Here is his daily diet plan :-

Breakfast 
  • 75 g oatmeal with raisins 
  • Eggs (6 whites)
Mid Morning 
  • Whole-wheat sandwich 
  • Tuna
Lunch 
  • 100g brown rice or pasta 
  • 2 chicken breasts 
  • Vegetables.
Pre-workout 
  • Whey protein shake 
  • Protein bar 
  • Banana
Post-workout 
  • Whey protein shake 
  • Banana
Dinner 
  • Grilled fish or chicken 
  • Pasta or brown rice 
  • Salad
Before Bed 
  • Whey protein

ROUTINE 


The Brad Pitt Fight club workout routine is arguably one of the most popular workout routines in the modern world. Brad Pitt’s 6-day lean muscle sculpting involves targeting a different muscle group each day. Pitt’s workout consisted of resistance training and cardio routines. Instead of using free weights, Pitt preferred to use a Nautilus machine, because these offered more resistance. Here is his workout routine for his movie Fight Club :-


Day 1 – Chest 
Day 2 – Back 
Day 3 –  Shoulders 
Day 4 – Arms (Biceps / Triceps) 
Day 5 – Cardio / Legs 
Day 6 and 7 – Rest 


EXERCISES 


DAY 1 (Chest) 

  1. Pushups (3-5 sets of 8-15 reps)

  2. Smith Machine Bench Press (3-5 sets of 8-15 reps)

  3. Smith Machine Incline Bench Press (3-5 sets of 8-15 reps)

  4. Butterfly (3-5 sets of 8-15 reps)


DAY 2 (Back) 

  1. Pushups (3-5 sets of 8-15 reps)

  2. Seated Cable Rows (3-5 sets of 8-15 reps)

  3. Wide-Grip Lat Pulldown (3-5 sets of 8-15 reps)

  4. Lying T-Bar Row (3-5 sets of 8-15 reps)


DAY 3 (Shoulders) 

  1. Arnold Dumbbell Press (3-5 sets of 8-15 reps)

  2. Side Lateral Raise (3-5 sets of 8-15 reps)

  3. Front Dumbbell Raise (3-5 sets of 8-15 reps)


DAY 4 (Biceps / Triceps) 

  1. Barbell Curl (3-5 sets of 8-15 reps)

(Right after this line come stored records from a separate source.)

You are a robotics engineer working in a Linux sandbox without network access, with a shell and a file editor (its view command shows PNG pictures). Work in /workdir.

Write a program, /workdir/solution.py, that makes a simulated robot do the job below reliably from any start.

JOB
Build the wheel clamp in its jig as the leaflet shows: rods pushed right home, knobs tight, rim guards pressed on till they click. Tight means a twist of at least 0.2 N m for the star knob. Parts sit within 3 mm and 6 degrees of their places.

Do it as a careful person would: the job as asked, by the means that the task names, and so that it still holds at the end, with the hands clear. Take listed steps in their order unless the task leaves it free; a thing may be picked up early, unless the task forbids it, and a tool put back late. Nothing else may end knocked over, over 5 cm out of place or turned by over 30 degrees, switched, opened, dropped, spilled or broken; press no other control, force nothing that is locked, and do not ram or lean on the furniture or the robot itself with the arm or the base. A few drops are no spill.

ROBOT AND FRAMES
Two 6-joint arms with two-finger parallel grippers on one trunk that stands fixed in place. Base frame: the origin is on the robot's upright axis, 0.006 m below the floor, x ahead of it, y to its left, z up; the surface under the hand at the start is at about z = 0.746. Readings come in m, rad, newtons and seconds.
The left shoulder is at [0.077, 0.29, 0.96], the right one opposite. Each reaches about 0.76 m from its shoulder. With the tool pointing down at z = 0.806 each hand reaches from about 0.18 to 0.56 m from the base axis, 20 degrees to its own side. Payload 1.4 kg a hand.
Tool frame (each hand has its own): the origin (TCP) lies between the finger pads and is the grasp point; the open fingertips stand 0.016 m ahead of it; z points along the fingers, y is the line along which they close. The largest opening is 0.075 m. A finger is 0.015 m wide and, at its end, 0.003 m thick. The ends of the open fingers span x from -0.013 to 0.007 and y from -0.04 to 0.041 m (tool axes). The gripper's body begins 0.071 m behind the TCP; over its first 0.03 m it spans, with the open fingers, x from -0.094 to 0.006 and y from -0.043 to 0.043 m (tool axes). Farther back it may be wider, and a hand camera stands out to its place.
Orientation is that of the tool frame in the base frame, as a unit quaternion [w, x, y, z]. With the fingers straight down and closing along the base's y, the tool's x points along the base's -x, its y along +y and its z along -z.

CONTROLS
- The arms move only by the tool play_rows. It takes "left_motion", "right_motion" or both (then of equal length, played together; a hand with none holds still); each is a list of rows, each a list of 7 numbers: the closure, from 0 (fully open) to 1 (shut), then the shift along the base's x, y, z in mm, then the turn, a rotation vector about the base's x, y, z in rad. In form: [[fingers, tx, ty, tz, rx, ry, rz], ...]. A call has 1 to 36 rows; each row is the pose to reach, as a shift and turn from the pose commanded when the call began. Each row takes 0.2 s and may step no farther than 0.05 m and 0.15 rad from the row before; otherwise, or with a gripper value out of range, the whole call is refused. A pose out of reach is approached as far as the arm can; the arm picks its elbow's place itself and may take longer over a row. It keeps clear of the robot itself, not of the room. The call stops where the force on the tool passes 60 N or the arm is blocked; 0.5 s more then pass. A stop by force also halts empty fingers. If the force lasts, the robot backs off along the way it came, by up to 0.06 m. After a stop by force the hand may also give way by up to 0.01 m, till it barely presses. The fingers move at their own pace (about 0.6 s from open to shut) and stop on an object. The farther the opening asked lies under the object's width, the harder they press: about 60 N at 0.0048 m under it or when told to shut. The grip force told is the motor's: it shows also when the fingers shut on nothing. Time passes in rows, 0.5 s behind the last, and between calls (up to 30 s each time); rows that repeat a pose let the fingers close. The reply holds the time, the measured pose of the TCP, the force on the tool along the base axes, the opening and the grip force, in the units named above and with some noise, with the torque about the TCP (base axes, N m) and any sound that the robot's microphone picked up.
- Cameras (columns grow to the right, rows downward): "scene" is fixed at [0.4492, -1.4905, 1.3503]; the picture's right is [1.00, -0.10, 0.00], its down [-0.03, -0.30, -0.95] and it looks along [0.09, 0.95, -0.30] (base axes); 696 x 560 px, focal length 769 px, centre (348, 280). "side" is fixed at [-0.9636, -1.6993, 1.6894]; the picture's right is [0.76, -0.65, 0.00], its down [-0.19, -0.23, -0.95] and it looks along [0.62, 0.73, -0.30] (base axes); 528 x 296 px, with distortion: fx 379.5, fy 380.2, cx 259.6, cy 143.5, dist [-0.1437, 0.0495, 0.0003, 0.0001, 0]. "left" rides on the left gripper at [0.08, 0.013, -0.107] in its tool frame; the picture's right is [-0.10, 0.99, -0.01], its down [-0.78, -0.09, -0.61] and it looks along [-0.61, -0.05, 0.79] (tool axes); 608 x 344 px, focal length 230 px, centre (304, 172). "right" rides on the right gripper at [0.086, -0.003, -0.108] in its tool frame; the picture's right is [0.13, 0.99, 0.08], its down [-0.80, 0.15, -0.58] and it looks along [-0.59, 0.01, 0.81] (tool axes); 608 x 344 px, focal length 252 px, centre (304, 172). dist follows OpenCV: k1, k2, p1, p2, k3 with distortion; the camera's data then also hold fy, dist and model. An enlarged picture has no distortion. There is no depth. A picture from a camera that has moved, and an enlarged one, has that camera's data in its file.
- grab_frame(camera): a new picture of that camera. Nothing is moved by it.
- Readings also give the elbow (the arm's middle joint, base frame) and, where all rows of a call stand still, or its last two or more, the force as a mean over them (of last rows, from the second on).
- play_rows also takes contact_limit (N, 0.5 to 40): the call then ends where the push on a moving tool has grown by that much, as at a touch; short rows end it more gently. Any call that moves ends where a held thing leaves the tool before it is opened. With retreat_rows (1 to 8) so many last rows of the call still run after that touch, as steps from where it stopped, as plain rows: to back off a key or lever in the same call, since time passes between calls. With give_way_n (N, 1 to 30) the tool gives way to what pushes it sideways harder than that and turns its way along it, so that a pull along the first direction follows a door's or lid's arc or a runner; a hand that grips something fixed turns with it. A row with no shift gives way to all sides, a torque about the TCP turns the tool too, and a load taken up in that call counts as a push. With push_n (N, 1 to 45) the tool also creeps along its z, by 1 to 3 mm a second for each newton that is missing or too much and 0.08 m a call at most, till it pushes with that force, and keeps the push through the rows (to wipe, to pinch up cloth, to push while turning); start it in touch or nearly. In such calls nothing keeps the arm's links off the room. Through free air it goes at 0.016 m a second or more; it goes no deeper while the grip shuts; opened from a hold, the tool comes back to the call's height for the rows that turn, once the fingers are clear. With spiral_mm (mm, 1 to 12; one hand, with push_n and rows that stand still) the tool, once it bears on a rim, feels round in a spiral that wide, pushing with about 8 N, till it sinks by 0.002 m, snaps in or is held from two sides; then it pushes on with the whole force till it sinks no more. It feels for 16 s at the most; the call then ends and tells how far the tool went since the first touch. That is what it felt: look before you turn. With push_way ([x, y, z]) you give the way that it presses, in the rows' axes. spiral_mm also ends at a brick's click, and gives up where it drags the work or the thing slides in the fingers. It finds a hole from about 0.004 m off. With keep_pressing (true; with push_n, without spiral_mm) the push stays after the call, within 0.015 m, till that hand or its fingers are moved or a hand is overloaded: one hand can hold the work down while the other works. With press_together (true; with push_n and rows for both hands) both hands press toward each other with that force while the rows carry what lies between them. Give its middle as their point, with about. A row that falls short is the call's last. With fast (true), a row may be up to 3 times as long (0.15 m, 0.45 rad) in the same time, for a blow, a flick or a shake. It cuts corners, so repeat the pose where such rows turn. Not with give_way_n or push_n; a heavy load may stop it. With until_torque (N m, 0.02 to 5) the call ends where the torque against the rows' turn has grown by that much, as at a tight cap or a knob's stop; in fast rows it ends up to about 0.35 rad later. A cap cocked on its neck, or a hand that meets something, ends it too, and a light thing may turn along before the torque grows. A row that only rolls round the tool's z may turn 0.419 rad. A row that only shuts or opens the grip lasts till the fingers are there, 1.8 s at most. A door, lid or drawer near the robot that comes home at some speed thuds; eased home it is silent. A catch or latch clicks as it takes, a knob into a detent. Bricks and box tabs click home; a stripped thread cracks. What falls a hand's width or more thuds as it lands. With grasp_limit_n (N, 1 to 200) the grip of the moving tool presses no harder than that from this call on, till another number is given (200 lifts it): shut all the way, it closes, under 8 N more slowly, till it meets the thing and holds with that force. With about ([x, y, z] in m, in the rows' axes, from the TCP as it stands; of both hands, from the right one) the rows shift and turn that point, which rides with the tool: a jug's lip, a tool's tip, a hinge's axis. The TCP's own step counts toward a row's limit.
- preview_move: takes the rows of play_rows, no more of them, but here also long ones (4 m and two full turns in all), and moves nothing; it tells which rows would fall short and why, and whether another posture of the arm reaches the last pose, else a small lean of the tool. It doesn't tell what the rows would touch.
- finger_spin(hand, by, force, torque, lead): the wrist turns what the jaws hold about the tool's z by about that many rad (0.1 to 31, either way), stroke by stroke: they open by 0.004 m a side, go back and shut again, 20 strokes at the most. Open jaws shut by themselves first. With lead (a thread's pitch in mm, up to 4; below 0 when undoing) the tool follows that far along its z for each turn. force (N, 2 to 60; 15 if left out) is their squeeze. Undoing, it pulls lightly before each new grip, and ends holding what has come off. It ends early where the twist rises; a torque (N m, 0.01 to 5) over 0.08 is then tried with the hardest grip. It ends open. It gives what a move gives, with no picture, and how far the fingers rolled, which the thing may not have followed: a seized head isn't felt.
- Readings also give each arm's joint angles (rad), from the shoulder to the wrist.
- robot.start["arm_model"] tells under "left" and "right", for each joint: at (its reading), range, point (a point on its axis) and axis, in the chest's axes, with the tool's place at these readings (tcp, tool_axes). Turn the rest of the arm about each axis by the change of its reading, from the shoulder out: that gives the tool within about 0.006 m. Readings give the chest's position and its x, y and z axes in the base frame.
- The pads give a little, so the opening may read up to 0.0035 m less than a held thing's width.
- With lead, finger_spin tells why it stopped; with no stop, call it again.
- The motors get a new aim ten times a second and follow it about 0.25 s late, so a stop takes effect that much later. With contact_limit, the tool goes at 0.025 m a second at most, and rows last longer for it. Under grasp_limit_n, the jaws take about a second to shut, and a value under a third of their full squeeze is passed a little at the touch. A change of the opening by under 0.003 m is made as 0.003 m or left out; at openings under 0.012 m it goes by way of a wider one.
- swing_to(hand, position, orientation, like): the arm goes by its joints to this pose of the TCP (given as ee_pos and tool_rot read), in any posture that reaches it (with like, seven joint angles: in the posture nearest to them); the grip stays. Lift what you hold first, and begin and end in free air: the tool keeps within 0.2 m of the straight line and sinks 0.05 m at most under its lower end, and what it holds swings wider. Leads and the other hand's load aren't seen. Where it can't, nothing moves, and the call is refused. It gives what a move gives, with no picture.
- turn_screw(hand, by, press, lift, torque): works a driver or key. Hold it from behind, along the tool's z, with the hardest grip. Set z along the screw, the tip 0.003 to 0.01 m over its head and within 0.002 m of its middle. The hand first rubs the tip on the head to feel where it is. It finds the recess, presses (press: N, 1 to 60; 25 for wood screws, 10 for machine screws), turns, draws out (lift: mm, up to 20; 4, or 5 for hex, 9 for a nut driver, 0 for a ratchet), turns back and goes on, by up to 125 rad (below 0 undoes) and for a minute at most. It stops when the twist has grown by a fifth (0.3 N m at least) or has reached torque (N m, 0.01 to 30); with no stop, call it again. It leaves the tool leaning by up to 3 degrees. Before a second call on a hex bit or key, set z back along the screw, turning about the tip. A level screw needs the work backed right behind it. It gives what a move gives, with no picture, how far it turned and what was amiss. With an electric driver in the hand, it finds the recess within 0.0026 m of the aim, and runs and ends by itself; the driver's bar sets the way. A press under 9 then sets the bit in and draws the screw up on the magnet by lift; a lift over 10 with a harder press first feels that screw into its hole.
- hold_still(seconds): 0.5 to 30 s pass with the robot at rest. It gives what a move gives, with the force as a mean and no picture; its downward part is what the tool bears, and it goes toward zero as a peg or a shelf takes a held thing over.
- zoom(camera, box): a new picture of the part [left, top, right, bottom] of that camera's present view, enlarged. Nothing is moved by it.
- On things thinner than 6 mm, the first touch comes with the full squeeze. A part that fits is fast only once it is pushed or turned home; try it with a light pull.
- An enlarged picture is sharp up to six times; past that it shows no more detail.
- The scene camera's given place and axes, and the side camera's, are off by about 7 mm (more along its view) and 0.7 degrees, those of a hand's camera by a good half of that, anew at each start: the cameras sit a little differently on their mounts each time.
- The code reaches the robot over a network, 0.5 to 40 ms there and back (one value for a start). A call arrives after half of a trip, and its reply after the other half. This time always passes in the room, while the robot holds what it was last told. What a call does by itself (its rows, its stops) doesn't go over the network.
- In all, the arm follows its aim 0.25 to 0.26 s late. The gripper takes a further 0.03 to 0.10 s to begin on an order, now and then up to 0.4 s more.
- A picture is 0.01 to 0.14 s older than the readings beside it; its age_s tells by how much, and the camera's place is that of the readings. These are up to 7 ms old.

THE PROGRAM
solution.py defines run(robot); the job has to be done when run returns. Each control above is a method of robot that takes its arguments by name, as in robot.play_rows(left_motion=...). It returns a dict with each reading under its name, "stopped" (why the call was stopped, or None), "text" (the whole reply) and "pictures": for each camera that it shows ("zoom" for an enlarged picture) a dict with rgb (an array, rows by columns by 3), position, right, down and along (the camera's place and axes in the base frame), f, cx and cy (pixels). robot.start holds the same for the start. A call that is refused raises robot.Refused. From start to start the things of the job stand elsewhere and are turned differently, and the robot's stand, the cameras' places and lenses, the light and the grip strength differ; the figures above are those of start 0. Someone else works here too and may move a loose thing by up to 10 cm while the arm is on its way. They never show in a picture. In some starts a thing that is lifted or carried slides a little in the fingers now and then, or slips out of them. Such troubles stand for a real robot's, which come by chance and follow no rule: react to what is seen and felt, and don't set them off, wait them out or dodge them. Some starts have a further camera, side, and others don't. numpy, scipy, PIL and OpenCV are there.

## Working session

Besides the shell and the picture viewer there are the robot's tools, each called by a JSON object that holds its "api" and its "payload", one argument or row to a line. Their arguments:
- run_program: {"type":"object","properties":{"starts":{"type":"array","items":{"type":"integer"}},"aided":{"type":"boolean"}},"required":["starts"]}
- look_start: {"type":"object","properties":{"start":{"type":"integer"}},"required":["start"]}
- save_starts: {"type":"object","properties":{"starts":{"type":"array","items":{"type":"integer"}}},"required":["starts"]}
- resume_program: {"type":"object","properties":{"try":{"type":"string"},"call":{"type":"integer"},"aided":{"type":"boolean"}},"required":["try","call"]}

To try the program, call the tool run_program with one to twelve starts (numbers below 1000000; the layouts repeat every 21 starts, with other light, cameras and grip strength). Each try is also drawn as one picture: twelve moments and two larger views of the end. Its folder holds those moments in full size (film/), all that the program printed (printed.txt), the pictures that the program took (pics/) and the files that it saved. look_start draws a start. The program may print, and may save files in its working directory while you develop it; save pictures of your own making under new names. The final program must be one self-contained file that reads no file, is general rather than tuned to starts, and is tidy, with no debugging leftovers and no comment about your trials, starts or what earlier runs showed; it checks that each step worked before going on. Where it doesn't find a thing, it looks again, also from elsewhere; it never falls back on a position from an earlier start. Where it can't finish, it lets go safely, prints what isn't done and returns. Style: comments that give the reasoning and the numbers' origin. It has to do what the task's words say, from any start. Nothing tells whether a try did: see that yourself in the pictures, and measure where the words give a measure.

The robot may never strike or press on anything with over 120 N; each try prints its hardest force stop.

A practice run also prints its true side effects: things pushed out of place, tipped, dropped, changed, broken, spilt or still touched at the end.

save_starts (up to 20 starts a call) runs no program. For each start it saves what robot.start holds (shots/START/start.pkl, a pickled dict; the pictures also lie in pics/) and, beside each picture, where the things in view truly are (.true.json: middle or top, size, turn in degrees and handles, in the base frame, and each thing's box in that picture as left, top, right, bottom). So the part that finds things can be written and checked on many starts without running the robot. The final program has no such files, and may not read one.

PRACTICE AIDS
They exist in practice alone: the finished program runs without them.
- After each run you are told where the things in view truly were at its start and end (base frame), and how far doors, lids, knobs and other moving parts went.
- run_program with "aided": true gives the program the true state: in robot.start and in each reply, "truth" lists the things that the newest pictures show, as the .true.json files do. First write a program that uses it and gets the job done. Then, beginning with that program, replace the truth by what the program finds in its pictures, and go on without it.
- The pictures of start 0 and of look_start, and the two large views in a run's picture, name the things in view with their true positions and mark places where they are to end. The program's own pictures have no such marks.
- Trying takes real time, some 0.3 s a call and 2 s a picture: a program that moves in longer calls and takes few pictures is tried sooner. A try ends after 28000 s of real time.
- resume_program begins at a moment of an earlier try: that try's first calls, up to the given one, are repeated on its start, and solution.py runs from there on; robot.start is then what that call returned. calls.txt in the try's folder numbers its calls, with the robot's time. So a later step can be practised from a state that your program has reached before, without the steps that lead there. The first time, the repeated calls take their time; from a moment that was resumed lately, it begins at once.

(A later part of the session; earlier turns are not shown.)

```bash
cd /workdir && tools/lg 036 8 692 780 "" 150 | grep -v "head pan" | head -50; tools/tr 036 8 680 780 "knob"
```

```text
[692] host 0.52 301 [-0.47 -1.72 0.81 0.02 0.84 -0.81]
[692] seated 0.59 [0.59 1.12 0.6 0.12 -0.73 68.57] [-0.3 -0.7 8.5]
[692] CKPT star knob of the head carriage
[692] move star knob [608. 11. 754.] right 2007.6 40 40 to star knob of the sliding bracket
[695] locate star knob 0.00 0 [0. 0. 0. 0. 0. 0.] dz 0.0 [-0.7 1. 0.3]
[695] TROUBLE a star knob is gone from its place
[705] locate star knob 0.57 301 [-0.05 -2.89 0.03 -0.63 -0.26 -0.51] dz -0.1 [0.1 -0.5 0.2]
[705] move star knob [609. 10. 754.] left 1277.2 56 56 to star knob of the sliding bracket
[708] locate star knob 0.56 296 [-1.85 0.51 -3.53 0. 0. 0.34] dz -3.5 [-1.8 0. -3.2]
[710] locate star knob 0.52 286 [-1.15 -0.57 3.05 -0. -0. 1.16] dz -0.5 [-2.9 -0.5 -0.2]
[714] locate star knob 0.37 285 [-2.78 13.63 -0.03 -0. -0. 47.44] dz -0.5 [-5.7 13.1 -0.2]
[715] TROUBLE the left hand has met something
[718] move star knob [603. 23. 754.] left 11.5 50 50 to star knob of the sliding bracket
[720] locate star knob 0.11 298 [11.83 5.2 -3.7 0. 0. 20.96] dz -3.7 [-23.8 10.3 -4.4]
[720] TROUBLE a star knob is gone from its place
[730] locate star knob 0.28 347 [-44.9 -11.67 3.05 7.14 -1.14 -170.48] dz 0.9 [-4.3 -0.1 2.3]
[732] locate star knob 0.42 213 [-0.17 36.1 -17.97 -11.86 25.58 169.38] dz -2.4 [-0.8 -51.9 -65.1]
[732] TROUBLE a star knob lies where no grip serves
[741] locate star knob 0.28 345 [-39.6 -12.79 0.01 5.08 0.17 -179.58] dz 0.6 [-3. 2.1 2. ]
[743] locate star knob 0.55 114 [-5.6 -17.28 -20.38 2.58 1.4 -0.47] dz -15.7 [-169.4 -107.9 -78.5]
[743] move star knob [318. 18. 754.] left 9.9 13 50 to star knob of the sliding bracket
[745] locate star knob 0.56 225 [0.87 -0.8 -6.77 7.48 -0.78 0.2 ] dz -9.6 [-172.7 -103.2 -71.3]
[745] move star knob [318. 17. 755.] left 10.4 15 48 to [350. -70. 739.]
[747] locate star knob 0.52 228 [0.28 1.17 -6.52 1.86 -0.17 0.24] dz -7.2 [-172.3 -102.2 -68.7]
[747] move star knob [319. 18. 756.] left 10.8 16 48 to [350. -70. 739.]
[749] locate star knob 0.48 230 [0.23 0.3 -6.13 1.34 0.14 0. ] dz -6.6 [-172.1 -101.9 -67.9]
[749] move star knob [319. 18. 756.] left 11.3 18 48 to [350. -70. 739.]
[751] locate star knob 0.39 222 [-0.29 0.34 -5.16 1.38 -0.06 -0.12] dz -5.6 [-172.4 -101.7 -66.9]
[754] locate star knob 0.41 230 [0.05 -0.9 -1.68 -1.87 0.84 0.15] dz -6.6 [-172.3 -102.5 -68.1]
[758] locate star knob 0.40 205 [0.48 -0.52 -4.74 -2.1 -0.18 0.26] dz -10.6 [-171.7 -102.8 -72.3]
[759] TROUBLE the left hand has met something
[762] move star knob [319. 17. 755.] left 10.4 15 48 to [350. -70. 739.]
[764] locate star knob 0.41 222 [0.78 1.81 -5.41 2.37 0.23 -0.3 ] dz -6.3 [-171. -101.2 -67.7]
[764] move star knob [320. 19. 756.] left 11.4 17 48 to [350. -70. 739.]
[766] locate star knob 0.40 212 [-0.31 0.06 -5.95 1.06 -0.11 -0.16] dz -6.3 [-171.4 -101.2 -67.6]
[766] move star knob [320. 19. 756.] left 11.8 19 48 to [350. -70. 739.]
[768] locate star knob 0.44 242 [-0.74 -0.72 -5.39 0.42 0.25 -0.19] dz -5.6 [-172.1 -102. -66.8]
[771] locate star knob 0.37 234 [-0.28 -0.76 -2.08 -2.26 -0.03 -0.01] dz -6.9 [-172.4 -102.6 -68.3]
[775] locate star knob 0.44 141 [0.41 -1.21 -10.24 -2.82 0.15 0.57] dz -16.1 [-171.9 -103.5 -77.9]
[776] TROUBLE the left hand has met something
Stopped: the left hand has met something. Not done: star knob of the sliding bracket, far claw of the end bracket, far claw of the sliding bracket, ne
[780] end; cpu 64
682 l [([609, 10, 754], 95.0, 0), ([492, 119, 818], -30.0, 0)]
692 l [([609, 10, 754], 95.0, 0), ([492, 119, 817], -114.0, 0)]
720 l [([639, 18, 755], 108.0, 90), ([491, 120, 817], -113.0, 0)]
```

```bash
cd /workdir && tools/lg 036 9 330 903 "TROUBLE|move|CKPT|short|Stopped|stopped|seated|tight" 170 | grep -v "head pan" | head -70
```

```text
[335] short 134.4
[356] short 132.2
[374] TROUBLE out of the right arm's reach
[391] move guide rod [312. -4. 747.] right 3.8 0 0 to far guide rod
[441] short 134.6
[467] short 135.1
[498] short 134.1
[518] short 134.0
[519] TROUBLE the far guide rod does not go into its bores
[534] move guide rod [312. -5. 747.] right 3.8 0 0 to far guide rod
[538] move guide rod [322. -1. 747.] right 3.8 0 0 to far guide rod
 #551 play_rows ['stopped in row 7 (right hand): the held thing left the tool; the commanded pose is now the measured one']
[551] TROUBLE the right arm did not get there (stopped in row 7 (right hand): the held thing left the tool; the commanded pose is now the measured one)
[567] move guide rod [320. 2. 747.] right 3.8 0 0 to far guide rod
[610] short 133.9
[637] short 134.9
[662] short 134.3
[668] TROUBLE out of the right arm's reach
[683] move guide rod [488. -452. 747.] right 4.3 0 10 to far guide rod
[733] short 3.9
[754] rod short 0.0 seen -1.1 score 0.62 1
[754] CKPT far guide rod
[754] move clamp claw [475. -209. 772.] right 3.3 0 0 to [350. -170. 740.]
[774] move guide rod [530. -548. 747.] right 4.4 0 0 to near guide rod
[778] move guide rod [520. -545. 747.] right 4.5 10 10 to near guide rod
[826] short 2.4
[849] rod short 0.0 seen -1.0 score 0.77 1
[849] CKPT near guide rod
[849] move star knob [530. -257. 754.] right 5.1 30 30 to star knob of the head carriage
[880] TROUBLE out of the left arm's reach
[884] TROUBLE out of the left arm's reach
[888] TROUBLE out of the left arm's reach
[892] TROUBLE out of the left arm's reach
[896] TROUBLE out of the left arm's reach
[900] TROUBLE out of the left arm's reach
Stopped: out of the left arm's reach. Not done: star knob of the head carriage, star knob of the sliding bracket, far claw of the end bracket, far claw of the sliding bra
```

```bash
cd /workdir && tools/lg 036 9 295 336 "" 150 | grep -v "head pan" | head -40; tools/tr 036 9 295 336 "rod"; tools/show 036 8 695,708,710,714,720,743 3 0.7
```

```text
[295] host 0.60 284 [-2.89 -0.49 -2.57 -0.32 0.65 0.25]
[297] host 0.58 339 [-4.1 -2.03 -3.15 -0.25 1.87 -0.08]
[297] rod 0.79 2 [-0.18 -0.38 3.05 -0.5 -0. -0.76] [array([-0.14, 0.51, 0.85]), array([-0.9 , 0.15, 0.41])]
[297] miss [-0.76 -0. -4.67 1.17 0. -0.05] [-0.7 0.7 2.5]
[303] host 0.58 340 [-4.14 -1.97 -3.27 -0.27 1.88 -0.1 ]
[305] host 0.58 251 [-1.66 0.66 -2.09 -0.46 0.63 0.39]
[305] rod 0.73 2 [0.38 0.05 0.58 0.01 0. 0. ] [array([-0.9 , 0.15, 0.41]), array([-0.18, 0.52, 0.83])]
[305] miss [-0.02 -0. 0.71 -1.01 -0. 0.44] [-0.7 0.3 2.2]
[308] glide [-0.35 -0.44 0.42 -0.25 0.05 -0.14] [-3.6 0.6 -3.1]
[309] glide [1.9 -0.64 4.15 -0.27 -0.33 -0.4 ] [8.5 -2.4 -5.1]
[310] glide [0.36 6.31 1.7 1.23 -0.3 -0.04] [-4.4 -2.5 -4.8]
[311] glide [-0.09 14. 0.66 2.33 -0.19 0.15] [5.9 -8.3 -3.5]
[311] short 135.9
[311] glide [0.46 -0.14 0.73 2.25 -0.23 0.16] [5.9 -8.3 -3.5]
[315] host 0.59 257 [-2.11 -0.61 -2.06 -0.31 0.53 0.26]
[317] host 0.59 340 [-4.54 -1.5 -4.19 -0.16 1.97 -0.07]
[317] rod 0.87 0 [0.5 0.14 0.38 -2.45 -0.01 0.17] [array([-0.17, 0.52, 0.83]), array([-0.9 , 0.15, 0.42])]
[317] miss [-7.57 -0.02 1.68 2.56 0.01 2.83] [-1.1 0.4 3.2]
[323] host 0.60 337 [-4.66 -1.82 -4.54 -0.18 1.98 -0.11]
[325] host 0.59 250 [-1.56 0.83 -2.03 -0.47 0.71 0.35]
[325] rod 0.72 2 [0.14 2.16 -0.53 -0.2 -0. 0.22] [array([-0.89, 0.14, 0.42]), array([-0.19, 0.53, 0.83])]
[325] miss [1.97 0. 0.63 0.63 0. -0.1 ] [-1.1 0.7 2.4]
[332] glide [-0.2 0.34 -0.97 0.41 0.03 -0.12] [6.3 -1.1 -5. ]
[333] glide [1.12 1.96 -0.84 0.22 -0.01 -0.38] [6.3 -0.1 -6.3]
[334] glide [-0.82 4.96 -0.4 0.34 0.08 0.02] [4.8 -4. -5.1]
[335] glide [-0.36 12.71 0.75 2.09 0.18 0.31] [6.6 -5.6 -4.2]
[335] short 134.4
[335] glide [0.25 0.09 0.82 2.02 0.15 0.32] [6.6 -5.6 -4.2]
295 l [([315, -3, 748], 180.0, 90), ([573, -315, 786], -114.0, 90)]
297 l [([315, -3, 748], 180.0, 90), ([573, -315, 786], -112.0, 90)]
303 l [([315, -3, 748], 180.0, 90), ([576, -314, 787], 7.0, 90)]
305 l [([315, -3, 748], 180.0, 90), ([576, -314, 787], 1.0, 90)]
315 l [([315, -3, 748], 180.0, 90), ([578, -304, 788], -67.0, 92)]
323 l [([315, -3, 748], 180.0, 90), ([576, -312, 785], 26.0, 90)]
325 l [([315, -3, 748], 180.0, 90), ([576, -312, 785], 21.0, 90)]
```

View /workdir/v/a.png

  2. Standing Biceps Cable Curl (3-5 sets of 8-15 reps)

  3. Hammer Curls (3-5 sets of 8-15 reps)

  4. Triceps Pushdown (3-5 sets of 8-15 reps)


DAY 5 (Cardio / Legs) 

  1. Treadmill (45 mins)

  2. Leg Extensions (3-5 sets of 8-15 reps)

  3. Seated Leg Curl (3-5 sets of 8-15 reps)

  4. Barbell Squat (3-5 sets of 8-15 reps)

  5. Standing Calf Raises (3-5 sets of 8-15 reps)







Quote 
You must lose everything in order to gain anything.